Now, each of the preceding, as ordinarily understood, is true. But they are misleading. They are stated in such a manner as to conceal, and indeed distort, their 'internal logic' (so to speak).

Let's look at the first of these: "If Paul has two sons and a daughter, then he has to have at least two children."

The antecedent of this sentence expresses a true proposition. (Paul is my brother and he does have two sons and a daughter.) Thus according to the valid inference rule (known as "Modus Ponens") which allows us to infer the consequent of any true conditional statement whose antecedent is true, we should be able to infer: "Paul has to have at least two children."
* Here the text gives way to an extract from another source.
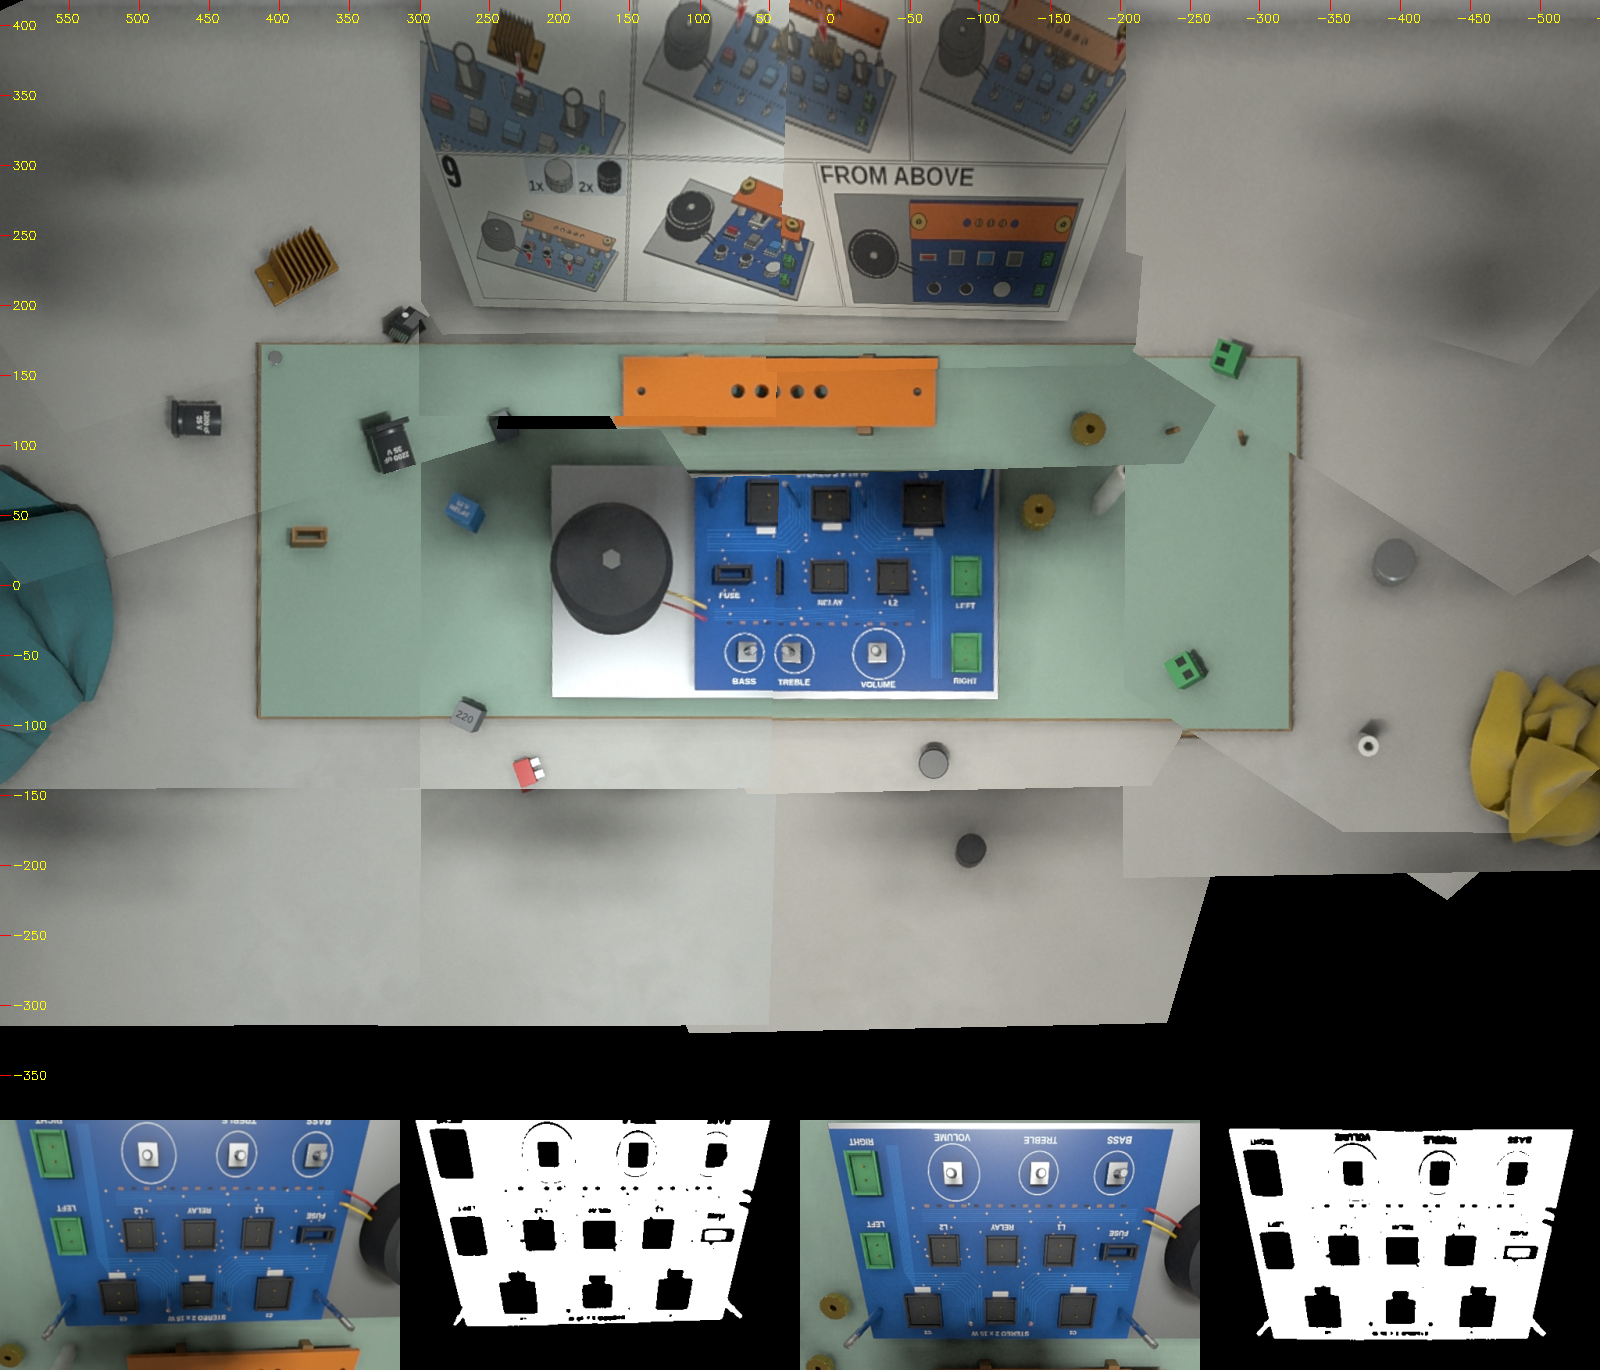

Something is clearly amiss. While it is true that Paul does (in fact) have at least two children (he has three), it is false that he has to have three. He doesn't have to have any. He doesn't have to have one. He doesn't have to have two. He doesn't have to have three. He doesn't have to have four. Etc., etc. Put another way: There is no necessity in Paul's having any children, let alone having three. There is no necessity for Paul (just as there is no necessity for anyone else) to have at least two children.

There is something, then, seriously in error in the following argument (or inference):
  • If Paul has two sons and a daughter, then he has to have at least two children.
  • Paul has two sons and a daughter.
  • So Paul has to have at least two children.
The source of the logical error lies (as suggested above) in placing the strong modal term in the consequent, where it appears to 'modify' that proposition (the 'then-clause').

However, the logical role of the strong modal term is to modify the relationship between the antecedent (the 'if-clause') and the consequent (the 'then-clause'); its role is not to modify the consequent alone.

Although the following sentences are not especially idiomatic (stylish), they do at least reveal, far better than the preceding three sentences, the correct underlying logic of the claims being made.
  • "It has to be that (if Paul has two sons and a daughter, then he has at least two children)."
  • "It has to be that (if you have pneumonia, then you have fluid in at least one of your lungs)."
  • "It must be that (if you have a fever, then your internal body temperature is greater than normal)."
I am not suggesting that we reform our sentences and learn to speak in this latter, stilted, fashion. What I am suggesting is that when we utter sentences of the form "If so-and-so, then it must be that such-and-such", we understand their underlying logic (in most cases) to be: "It must be that (if so-and-so, then it is such-and-such)."

Finally, we can apply these several logical niceties to the problem of Epistemic Determinism. Let's recall the argument that initiated this current discussion:

ORIGINAL Version of the Argument for Epistemic Determinism
  • Premise 1: If X knows that you are going to do [some action] A, then you must do A.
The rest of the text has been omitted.